In some areas, Healy said, it’s not just ATVs, but motorcycles and four-wheel-drive vehicles cutting illegal roads and trails.

“They’re creating new roads there as fast as we can close them,” he said.

Hunters with ATVs take to the backcountry during Colorado’s big-game hunting seasons, Healy added.

“We’re seeing more violations in hunting season than we used to, in part because we’re seeing more people use ATVs instead of horses,” he says.

ATV riders who are off-road can be fined $75 for a first offense, Healy says. Subsequent infractions can land the violator before a federal magistrate facing a $5,000 fine for a blatant infraction.

Chasing ghosts

Finding evidence of illegal off-road use is easy; catching people in the act is tougher. Since the start of the first hunting season last Saturday, Healy has yet to issue a ticket.

“I’ve chased a lot of ghosts,” he said. “I haven’t found anything yet but tracks.”

“It’s kind of exploding,” says Healy, who has been with the Forest Service in this area for 15 years. “It’s caught us off-guard.’

Wettstein says the problem may stem from the increased number of hunters taking to the field.

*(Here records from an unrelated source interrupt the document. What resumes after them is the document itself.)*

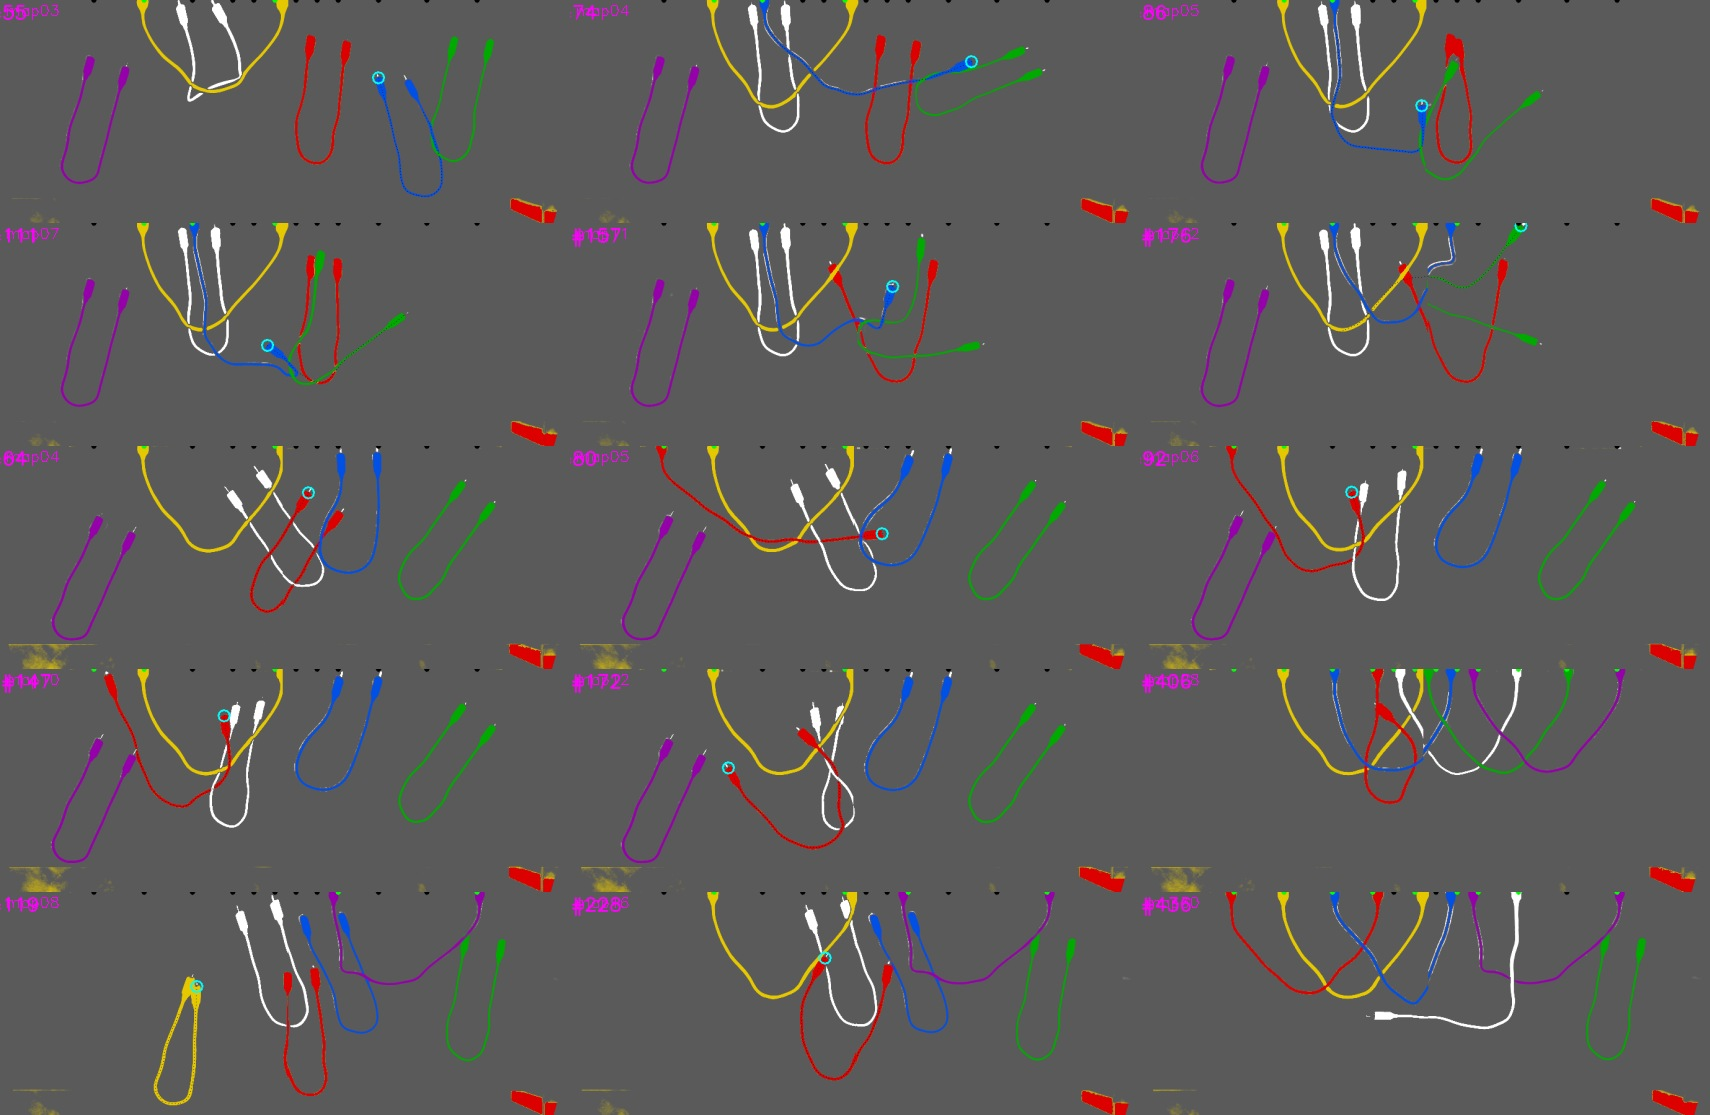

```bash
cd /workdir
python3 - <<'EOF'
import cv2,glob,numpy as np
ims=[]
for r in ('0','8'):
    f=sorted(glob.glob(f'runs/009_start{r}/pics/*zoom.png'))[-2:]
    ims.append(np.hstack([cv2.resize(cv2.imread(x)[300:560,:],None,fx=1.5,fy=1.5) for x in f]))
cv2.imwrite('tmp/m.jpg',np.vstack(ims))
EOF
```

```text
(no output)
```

“As more and more people hunt, they feel the need to get farther and farther afield, so they get an ATV,” he says.

This year, as many as 400,000 deer and elk hunters will take to Colorado’s hills, according to state Division of Wildlife estimates.

Lots of use

A study conducted by Hazen and Sawyer Engineers and Scientists on the economic contribution of off-highway vehicle use for Colorado shows as many as 32,800 ATVs a year are used in Colorado by residents and non-residents. Dirt-bike numbers were estimated at 23,000, and four-wheel drive off-road vehicle numbers were estimated at 64,800.

That volume creates some issues, particularly with ATVs, which are smaller, lighter and can go nearly anywhere.

Wendy Haskins, transportation planner for the White River forest, said a number of off-road clubs are actively helping public agencies police off-road vehicle use.

The issue of off-road vehicles is not isolated to the Whiter River National Forest, either. It’s been a problem throughout the Rocky Mountain region, says Glenda Wilson, regional engineer for the Forest Service’s five-state Rocky Mountain region.

The problem has gotten worse as the type of visitor to forests changes from rural resident to urban resident.

“If you’re raised in a city with asphalt and concrete, you have a different appreciation of how you treat nature so it will be the same on the second visit as it was on the first,” she says.